Summary information and primary citation
- PDB-id
-
4qjd;
SNAP-derived features in text and
JSON formats
- Class
- RNA
- Method
- X-ray (3.1 Å)
- Summary
- Crystal structure of twister with the nucleotide 5'- to
the cleavage site disordered at 3.1 Å resolution
- Reference
-
Eiler D, Wang J, Steitz TA (2014): "Structural
basis for the fast self-cleavage reaction catalyzed by
the twister ribozyme."
Proc.Natl.Acad.Sci.USA, 111,
13028-13033. doi: 10.1073/pnas.1414571111.
- Abstract
- Twister is a recently discovered RNA motif that is
estimated to have one of the fastest known catalytic rates
of any naturally occurring small self-cleaving ribozyme. We
determined the 4.1-Å resolution crystal structure of a
twister sequence from an organism that has not been
cultured in isolation, and it shows an ordered scissile
phosphate and nucleotide 5' to the cleavage site. A second
crystal structure of twister from Orzyza sativa determined
at 3.1-Å resolution exhibits a disordered scissile
phosphate and nucleotide 5' to the cleavage site. The core
of twister is stabilized by base pairing, a large network
of stacking interactions, and two pseudoknots.

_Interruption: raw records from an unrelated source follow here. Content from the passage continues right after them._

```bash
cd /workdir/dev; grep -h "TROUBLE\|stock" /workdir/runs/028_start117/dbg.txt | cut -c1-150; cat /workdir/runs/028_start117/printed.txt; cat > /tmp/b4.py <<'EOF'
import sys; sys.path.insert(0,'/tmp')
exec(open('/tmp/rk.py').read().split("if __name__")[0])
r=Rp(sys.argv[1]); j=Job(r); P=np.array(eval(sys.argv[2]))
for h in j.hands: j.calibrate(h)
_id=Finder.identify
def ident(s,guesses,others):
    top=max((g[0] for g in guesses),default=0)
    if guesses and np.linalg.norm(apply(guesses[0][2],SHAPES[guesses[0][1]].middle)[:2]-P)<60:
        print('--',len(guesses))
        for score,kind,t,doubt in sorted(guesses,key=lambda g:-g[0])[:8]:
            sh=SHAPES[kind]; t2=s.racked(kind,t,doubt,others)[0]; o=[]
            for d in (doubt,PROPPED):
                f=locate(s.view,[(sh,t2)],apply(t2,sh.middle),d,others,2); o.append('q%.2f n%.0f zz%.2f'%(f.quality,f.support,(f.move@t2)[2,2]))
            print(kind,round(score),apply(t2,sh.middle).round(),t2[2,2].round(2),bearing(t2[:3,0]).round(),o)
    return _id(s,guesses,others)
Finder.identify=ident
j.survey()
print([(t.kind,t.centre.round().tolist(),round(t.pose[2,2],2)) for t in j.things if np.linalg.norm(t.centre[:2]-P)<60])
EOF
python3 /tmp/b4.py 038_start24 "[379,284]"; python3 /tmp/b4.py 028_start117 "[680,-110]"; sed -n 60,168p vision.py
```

We observe
three nucleotides that appear to mediate catalysis: a
guanosine that we propose deprotonates the 2'-hydroxyl of
the nucleotide 5' to the cleavage site and a conserved
adenosine. We suggest the adenosine neutralizes the
negative charge on a nonbridging phosphate oxygen atom at
the cleavage site. The active site also positions the
labile linkage for in-line nucleophilic attack, and thus
twister appears to simultaneously use three strategies
proposed for small self-cleaving ribozymes. The twister
crystal structures (i) show its global structure, (ii)
demonstrate the significance of the double pseudoknot fold,
(iii) provide a possible hypothesis for enhanced catalysis,
and (iv) illuminate the roles of all 10 highly conserved
nucleotides of twister that participate in the formation of
its small and stable catalytic pocket.